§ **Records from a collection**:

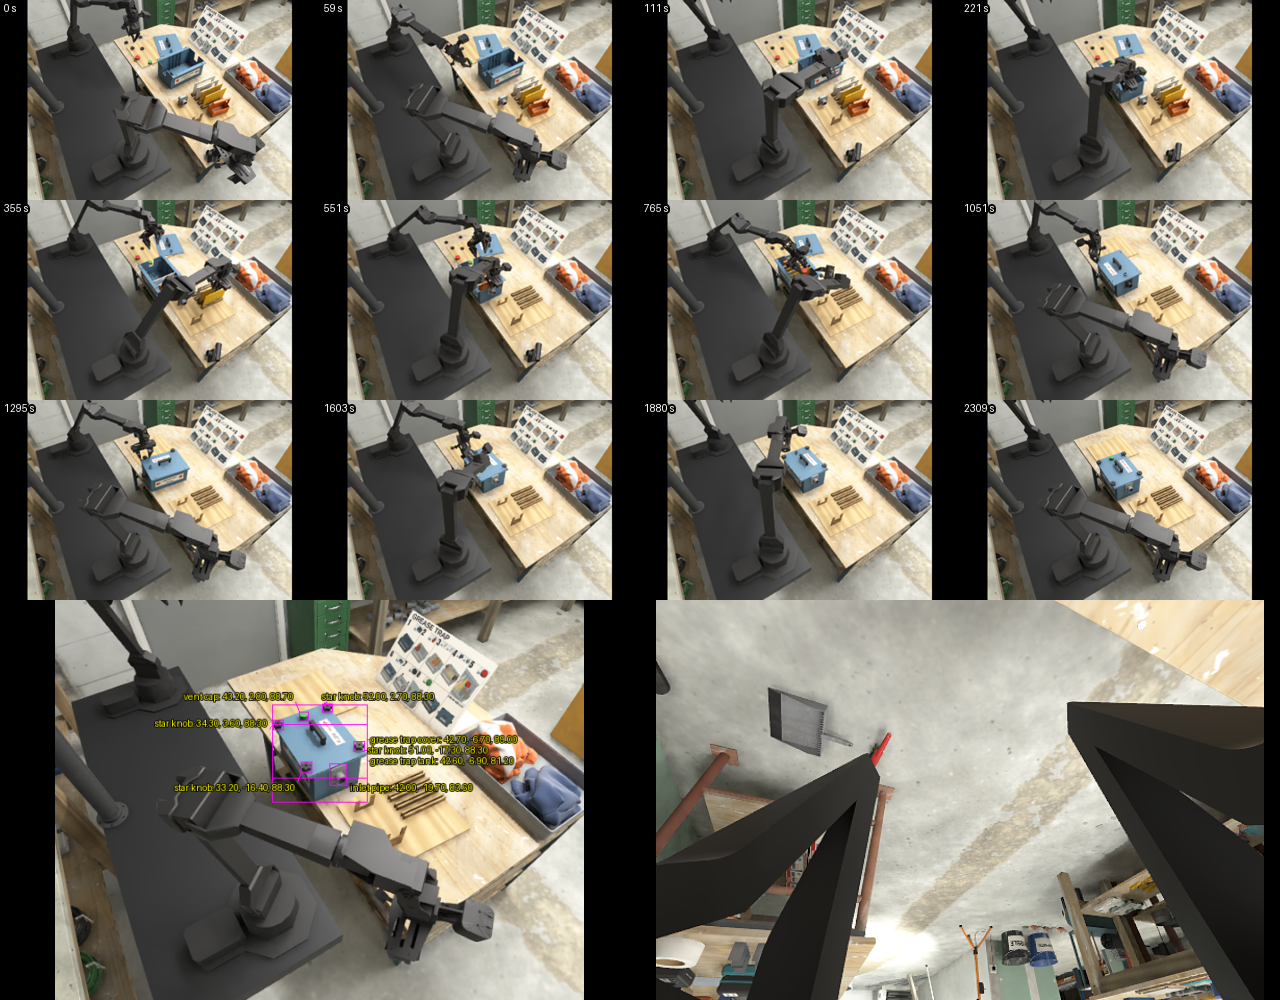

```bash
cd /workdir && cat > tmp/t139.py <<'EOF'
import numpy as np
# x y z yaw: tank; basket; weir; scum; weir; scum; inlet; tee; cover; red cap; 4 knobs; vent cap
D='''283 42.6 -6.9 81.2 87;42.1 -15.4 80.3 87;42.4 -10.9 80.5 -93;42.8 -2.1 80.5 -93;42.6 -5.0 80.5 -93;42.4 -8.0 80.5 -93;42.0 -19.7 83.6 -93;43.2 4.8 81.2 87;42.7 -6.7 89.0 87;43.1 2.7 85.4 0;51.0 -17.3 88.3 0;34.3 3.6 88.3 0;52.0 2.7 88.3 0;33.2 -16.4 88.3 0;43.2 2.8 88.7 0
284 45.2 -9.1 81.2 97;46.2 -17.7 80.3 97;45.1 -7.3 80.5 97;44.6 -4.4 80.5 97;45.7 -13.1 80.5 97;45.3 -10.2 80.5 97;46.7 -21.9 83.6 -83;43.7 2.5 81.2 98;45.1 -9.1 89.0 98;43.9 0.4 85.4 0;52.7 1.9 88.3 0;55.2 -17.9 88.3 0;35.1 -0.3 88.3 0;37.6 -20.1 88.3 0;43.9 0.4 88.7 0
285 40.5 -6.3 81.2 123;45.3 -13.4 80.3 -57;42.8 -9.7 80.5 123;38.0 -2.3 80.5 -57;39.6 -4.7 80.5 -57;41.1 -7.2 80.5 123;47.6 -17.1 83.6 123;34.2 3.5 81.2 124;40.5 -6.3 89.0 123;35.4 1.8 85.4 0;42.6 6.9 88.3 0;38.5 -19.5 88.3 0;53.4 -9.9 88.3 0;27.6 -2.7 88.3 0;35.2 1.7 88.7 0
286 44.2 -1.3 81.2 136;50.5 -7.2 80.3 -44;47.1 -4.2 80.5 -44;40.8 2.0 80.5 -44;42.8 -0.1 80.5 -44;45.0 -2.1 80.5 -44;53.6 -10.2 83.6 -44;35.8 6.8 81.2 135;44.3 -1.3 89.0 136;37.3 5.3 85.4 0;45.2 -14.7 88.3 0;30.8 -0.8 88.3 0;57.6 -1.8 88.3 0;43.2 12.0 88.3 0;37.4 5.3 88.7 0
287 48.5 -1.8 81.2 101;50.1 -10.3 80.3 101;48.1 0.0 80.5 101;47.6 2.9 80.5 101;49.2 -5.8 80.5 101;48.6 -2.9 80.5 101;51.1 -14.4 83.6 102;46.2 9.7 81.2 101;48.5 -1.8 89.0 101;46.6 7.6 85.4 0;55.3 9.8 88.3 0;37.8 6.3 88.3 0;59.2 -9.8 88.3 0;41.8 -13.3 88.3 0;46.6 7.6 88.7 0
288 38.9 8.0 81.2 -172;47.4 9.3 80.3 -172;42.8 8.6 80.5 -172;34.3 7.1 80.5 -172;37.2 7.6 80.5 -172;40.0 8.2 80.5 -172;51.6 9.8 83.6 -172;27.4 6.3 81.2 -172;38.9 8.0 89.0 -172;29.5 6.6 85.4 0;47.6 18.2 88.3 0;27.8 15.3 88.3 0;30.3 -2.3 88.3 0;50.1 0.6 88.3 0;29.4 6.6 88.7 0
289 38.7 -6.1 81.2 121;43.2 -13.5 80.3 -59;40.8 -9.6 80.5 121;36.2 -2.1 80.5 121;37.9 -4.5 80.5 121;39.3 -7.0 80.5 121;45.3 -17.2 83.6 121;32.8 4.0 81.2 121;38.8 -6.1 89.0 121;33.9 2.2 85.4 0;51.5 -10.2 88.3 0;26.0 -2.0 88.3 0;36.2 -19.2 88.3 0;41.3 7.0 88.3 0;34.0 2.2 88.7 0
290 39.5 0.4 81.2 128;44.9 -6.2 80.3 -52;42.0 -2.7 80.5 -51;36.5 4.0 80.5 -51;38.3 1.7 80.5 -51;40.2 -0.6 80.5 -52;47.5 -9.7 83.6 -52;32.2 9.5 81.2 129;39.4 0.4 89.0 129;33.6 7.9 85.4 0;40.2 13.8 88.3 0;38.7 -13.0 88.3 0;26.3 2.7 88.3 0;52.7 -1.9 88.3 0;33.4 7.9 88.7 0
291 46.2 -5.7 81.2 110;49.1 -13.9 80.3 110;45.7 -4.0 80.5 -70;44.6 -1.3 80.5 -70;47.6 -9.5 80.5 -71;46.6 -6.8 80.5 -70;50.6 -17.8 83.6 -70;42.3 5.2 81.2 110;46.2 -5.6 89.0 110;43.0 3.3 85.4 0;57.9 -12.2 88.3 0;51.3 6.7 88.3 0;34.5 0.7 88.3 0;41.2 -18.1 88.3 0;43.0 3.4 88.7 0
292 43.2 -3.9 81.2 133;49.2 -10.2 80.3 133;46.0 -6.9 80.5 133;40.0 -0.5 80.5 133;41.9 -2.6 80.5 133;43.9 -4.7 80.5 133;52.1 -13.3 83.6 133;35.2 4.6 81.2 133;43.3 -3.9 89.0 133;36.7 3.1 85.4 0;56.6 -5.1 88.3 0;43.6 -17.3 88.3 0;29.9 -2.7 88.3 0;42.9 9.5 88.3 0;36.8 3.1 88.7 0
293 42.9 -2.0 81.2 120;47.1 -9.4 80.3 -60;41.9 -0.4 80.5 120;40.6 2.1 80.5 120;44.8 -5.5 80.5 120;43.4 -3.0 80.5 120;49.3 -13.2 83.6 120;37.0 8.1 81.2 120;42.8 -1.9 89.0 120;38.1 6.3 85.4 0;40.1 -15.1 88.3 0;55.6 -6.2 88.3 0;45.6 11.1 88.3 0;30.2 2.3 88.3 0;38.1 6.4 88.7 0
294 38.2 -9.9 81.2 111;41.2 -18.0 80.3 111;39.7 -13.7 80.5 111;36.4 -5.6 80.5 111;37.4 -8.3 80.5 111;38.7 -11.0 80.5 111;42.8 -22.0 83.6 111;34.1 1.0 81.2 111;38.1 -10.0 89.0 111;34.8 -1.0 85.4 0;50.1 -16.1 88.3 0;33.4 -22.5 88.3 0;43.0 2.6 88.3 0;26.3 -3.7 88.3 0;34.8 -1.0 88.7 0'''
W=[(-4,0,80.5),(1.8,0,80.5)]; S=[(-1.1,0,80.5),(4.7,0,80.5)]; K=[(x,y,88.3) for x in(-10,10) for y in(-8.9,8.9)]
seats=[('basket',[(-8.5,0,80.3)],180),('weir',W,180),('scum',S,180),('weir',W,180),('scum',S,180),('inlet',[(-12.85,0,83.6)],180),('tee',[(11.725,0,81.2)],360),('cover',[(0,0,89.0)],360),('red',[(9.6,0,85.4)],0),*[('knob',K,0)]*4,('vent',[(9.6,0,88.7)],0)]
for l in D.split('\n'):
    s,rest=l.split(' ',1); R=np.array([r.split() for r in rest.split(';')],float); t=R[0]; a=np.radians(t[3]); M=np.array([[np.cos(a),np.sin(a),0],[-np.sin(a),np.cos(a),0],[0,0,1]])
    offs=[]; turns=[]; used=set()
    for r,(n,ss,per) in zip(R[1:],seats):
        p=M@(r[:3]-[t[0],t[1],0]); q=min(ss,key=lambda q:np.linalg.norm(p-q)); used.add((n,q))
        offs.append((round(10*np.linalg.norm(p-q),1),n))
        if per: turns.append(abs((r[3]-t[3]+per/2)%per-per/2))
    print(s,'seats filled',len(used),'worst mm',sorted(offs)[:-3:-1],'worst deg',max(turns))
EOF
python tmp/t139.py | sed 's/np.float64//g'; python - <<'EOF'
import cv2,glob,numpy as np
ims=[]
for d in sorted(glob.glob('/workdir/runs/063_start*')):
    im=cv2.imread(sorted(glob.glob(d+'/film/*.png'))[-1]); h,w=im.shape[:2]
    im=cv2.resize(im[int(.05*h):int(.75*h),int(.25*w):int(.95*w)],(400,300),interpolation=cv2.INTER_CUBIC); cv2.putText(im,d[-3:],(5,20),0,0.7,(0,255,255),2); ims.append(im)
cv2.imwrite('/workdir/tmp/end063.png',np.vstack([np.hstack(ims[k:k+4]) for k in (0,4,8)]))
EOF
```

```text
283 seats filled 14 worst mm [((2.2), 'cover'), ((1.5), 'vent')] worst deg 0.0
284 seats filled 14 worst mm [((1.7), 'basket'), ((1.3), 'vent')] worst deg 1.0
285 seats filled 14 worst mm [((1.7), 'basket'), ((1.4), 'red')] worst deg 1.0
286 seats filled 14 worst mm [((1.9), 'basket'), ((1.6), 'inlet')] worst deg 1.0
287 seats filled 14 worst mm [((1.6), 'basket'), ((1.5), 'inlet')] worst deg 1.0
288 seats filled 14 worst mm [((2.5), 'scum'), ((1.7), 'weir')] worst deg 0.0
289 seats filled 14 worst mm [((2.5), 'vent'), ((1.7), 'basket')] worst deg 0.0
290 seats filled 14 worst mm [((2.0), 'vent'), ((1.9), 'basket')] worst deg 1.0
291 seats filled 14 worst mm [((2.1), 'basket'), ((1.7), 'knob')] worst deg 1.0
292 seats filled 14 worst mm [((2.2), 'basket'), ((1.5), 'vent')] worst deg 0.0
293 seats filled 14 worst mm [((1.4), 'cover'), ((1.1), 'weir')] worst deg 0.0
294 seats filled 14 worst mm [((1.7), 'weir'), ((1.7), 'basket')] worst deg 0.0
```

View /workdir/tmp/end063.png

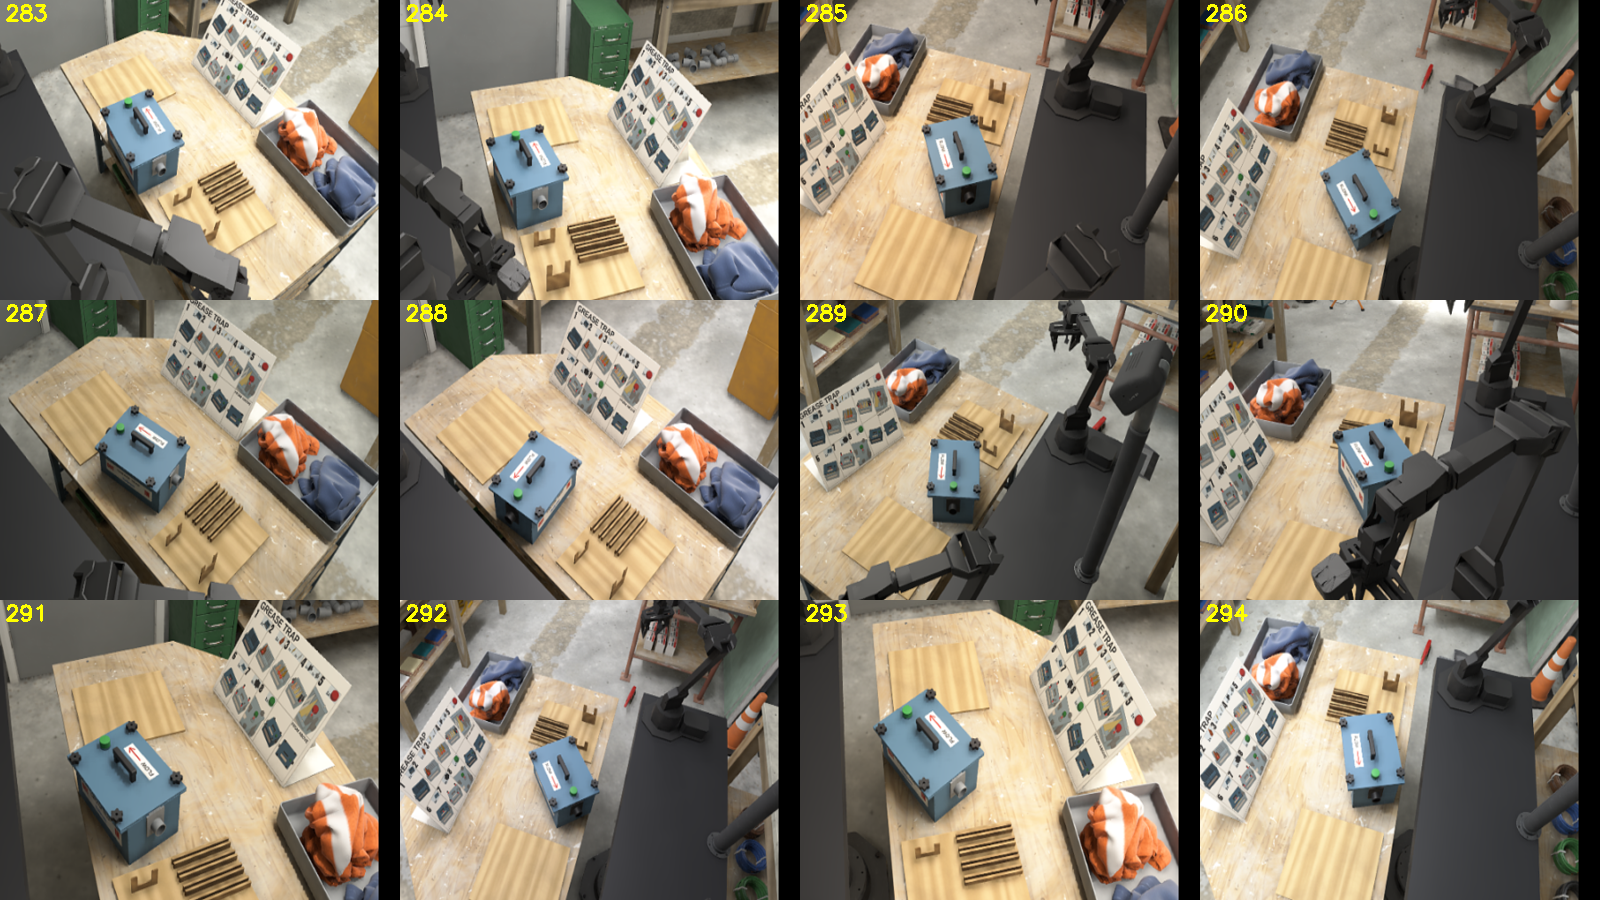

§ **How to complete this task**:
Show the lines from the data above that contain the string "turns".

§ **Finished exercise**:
    offs=[]; turns=[]; used=set()
        if per: turns.append(abs((r[3]-t[3]+per/2)%per-per/2))
    print(s,'seats filled',len(used),'worst mm',sorted(offs)[:-3:-1],'worst deg',max(turns))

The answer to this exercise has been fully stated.